There's some semi-apologetic interest in ML, esp. smaller local models, in the "permacomputing" (don't like the term but whatev) sphere. But I don't know if there's much of a conversation around LLMs. With all the hype and how resource intensive and externalities-heavy they are, I can see wanting to draw a line, but it's sad to see it become a purity test.

Lately the discussion around this has had me thinking of the William Köttke quote "not only is it ethical to use the resources of the current system construct the next one, ideally, all the resources of the current system would be used to that end".

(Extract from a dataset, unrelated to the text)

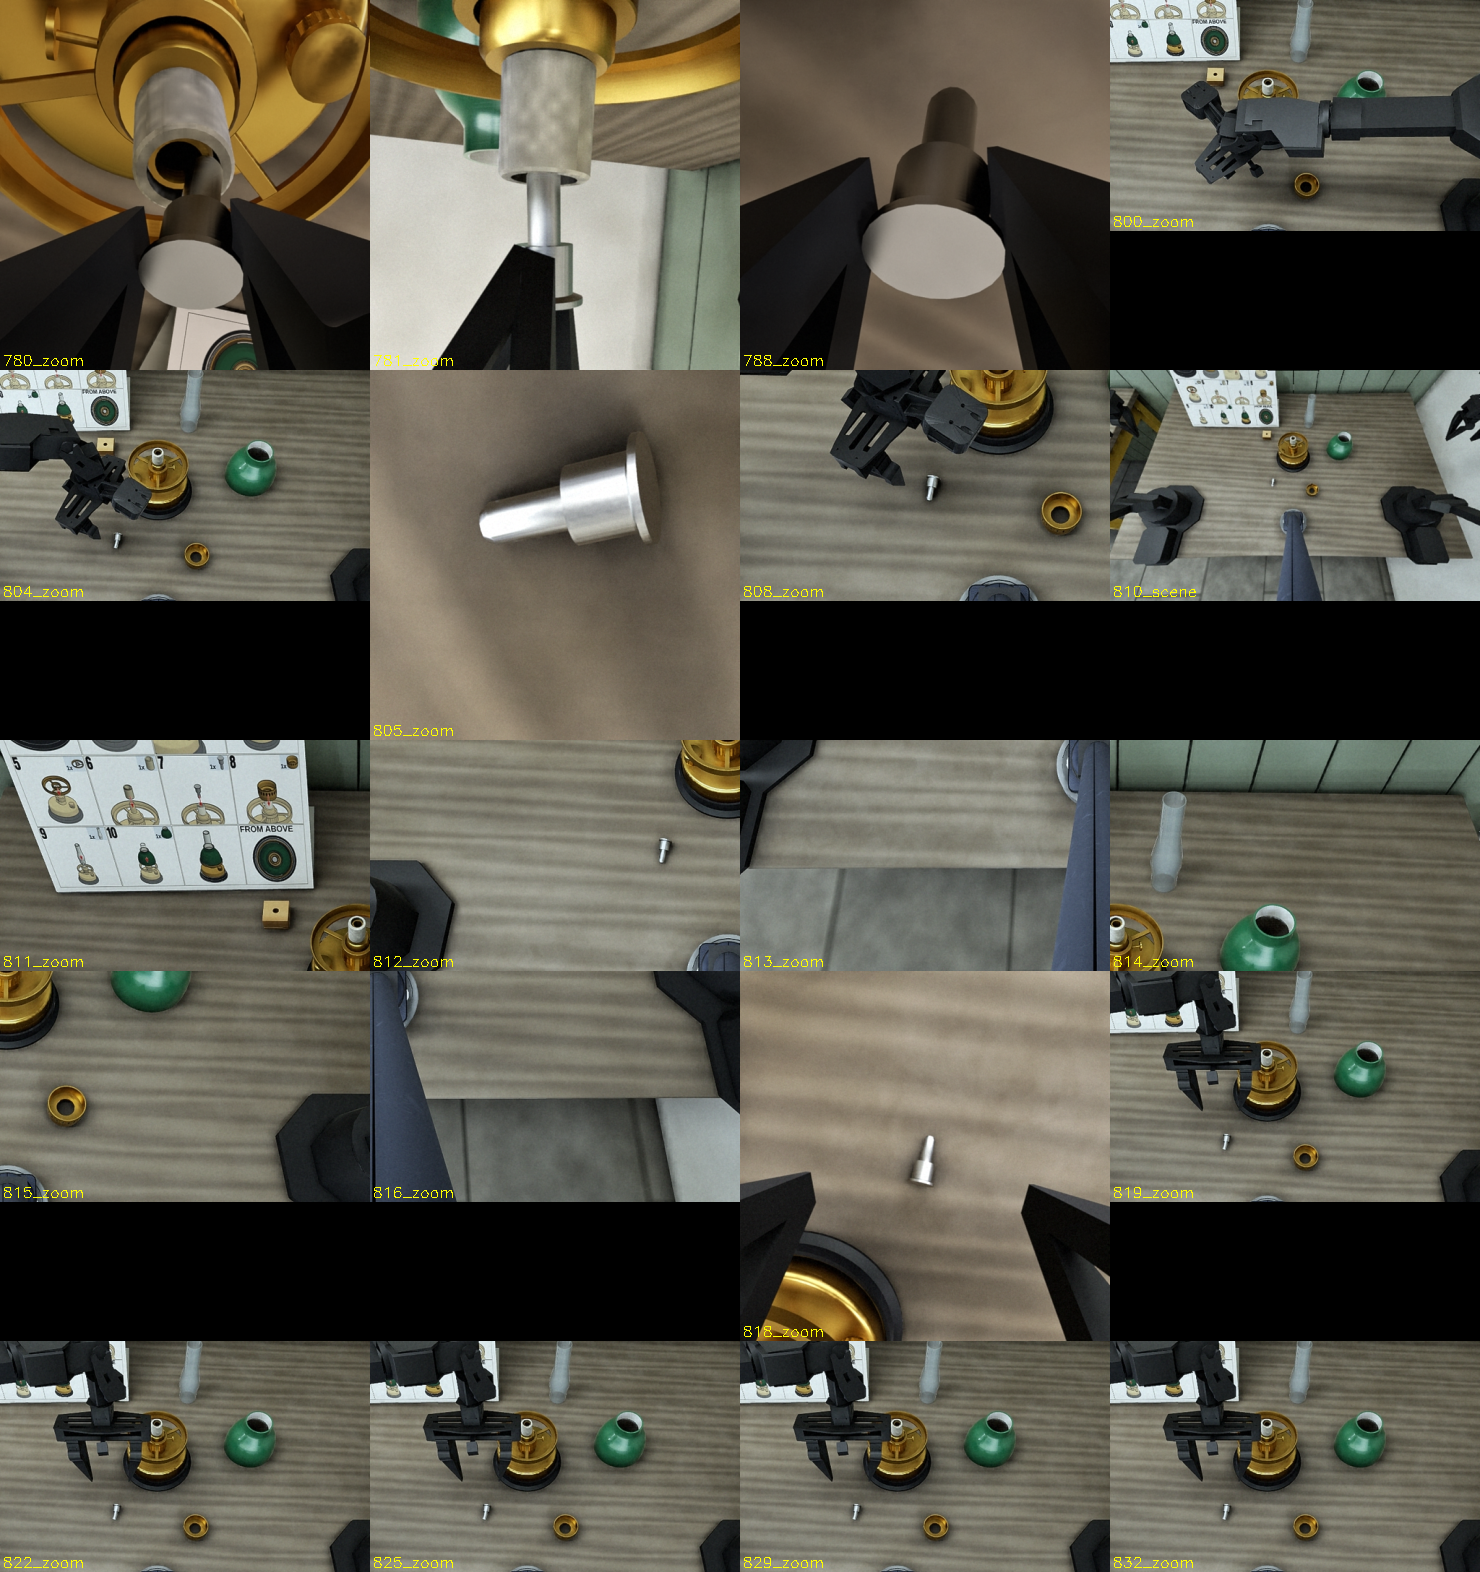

I think that if the situation was as dire as it's made out to be (I think it is) and projects like uxn were a serious attempt at a mitigating response (less convinced, as cool as they are), there's room for a conversation about beneficial-detrimental (rather than good-evil). Then we could discuss whether it's a good idea to use LLM-based tools when they are available to help build out infrastructure that runs without them, whether there's a nuance as to at what level of automation we draw the line (Ivan Illich, tools vs machines etc), human augmentation vs replacement, the cognitive load stuff Keeter's post touches on and so on.

Unfortunately, part of the polycrisis seems to be a difficulty in discussing things clearly.

> a bit tone deaf

Agree


Replies

selfhoster11today at 12:19 PM

I refuse to engage in "LLMs are evil, period" views. That's like walking out into a battlefield with a samurai sword, while your enemy has Gatling guns. You'll be shredded. The pressure to survive means new tools have to be examined and incorporated as and when needed. The resources needed to run a 24B LLM on a gaming GPU are not costing the earth.